Abstract. Lenalidomide is a synthetic derivative of thalidomide exhibiting multiple immunomodulatory activities beneficial in the treatment of several hematological malignancies. Murine pharmacokinetic characterization necessary for translational and further preclinical investigations has not been published. Studies herein define mouse plasma pharmacokinetics and tissue distribution after intravenous (IV) bolus administration and bioavailability after oral and intraperitoneal delivery. Range finding studies used lenalidomide concentrations up to 15 mg/kg IV, 22.5 mg/kg intraperitoneal injections (IP), and 45 mg/kg oral gavage (PO). Pharmacokinetic studies evaluated doses of 0.5, 1.5, 5, and 10 mg/kg IV and 0.5 and 10 mg/kg doses for IP and oral routes. Liquid chromatography-tandem mass spectrometry was used to quantify lenalidomide in plasma, brain, lung, liver, heart, kidney, spleen, and muscle. Pharmacokinetic parameters were estimated using noncompartmental and compartmental methods. Doses of 15 mg/kg IV, 22.5 mg/kg IP, and 45 mg/kg PO lenalidomide caused no observable toxicity up to 24 h postdose. We observed dose-dependent kinetics over the evaluated dosing range. Administration of 0.5 and 10 mg/kg resulted in systemic bioavailability ranges of 90-105% and 60-75% via IP and oral routes, respectively.

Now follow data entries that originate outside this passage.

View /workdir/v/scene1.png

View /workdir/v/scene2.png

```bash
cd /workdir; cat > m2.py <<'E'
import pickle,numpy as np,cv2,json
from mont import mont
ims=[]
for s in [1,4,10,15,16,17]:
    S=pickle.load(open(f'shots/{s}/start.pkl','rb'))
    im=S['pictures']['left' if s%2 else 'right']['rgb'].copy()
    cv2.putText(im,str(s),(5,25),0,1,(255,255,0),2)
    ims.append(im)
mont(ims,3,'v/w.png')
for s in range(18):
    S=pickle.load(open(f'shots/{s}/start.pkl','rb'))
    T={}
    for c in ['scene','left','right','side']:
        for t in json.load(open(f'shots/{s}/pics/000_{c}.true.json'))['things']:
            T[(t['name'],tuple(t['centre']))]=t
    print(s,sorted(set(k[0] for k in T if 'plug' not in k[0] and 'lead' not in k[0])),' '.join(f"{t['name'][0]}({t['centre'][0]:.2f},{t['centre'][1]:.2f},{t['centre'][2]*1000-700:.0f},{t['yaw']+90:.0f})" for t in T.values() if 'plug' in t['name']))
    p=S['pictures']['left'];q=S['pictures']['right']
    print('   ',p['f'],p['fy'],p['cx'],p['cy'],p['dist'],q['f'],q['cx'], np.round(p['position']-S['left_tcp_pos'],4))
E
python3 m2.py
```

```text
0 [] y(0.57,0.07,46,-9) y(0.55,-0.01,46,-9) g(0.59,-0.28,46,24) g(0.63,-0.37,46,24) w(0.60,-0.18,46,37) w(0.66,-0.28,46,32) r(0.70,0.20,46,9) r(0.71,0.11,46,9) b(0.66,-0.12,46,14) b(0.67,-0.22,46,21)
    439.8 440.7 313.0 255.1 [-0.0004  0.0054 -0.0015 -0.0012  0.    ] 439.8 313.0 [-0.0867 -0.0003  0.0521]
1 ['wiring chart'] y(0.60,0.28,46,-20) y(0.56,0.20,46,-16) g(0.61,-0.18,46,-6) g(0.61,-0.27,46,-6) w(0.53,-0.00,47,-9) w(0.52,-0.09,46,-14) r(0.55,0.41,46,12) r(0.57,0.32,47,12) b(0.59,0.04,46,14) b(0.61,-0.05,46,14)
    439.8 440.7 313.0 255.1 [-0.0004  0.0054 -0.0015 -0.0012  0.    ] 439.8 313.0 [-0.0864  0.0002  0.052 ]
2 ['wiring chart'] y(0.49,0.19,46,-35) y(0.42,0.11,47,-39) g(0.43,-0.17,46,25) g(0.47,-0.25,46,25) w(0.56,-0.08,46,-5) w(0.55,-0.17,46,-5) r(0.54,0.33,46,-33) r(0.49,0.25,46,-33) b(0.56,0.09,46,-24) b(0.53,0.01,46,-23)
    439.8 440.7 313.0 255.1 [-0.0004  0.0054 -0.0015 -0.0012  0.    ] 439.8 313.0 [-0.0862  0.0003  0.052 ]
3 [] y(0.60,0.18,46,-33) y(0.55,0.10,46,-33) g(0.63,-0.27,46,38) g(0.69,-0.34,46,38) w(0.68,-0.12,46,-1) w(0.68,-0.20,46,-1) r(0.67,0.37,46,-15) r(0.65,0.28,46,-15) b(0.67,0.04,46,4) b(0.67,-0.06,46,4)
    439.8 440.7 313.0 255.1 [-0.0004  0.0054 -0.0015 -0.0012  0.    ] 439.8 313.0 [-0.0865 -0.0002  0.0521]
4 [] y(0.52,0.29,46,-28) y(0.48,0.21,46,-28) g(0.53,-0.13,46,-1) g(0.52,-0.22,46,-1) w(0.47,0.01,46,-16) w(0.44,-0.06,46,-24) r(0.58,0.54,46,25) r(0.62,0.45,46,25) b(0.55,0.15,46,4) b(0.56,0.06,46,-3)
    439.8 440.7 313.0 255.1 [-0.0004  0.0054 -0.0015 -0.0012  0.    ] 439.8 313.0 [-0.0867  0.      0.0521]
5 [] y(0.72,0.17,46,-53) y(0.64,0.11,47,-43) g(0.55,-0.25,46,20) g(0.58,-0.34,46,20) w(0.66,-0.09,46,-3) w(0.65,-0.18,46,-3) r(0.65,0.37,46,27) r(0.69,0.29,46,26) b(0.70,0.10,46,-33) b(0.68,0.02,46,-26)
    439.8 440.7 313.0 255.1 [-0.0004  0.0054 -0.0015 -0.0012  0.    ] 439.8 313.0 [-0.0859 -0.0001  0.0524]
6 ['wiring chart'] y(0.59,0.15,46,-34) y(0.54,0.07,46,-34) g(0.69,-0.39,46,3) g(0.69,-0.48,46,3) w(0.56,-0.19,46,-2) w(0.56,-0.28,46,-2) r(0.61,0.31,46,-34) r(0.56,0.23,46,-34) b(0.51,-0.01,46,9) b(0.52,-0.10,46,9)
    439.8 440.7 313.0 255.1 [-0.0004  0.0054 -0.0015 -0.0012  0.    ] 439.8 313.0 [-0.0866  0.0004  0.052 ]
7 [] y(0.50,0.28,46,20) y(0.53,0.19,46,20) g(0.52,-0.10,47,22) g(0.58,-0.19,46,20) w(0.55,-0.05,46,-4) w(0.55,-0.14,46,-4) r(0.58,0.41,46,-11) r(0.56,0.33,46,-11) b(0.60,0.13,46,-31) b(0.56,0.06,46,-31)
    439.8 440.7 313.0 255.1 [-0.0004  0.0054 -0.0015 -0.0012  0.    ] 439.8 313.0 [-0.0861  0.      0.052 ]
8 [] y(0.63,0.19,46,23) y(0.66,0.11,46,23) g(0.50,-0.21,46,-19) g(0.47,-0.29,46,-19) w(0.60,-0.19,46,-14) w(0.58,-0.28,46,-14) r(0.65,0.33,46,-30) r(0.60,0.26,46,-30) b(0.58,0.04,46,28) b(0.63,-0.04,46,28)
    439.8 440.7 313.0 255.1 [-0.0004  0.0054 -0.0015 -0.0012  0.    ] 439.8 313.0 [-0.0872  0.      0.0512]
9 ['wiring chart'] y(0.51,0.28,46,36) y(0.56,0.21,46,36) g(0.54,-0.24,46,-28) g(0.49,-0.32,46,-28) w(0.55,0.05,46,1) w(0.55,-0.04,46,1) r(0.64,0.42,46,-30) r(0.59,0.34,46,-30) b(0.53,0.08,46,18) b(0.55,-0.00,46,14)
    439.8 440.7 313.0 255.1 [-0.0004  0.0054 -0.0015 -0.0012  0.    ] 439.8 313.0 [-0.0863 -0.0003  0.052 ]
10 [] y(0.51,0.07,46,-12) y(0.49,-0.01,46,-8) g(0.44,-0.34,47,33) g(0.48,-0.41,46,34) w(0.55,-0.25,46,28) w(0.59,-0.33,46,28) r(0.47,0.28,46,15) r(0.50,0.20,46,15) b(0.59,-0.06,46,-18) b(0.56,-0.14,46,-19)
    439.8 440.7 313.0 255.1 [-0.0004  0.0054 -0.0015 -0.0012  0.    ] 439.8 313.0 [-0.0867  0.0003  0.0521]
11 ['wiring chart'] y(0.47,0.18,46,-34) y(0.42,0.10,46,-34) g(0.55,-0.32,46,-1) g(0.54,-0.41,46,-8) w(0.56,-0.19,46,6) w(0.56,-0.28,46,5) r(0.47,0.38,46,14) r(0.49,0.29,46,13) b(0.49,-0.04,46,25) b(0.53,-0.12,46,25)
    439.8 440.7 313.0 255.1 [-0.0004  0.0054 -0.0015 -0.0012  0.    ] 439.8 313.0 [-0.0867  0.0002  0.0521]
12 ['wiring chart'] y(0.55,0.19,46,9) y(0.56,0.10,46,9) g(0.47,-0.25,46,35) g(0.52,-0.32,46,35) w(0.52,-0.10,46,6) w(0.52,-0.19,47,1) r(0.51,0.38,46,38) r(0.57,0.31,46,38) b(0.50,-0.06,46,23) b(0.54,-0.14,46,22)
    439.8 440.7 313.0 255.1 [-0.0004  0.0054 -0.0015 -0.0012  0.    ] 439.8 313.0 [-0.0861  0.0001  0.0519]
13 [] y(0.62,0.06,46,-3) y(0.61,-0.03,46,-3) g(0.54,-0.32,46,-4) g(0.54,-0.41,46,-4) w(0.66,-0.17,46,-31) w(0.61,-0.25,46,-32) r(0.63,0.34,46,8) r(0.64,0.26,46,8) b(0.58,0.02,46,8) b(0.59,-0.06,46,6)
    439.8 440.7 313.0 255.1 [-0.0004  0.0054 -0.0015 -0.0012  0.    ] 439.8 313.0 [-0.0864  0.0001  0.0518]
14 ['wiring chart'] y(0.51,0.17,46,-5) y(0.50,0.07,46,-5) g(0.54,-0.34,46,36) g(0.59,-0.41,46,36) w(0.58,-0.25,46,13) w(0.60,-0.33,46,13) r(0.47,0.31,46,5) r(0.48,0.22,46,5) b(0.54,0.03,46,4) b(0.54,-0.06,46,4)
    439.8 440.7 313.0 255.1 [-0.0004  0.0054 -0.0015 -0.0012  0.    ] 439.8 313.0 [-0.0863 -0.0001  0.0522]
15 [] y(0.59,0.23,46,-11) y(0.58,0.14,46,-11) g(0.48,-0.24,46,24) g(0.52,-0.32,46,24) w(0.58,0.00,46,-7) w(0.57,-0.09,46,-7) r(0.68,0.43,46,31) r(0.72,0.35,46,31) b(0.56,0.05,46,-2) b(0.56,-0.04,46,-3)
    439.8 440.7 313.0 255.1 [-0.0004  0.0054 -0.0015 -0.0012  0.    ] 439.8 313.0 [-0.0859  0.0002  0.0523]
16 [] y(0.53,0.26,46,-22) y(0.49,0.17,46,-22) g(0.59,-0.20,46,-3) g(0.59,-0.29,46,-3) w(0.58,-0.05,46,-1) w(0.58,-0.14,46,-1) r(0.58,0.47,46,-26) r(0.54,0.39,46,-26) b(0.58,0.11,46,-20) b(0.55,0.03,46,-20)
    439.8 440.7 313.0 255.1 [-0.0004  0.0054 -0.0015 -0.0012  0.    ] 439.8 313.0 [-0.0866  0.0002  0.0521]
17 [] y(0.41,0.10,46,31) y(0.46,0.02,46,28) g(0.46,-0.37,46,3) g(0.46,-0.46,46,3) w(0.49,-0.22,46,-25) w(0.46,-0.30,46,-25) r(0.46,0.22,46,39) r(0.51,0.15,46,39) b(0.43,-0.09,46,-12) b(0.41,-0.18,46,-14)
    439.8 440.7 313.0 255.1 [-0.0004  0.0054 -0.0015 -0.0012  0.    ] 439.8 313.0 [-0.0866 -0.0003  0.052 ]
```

Lenalidomide was detectable in the brain only after IV dosing of 5 and 10 mg/kg. Dose-dependent distribution was also observed in some tissues. High oral bioavailability of lenalidomide in mice is consistent with oral bioavailability in humans. Atypical lenalidomide tissue distribution was observed in spleen and brain. The observed dose-dependent pharmacokinetics should be taken into consideration in translational and preclinical mouse studies.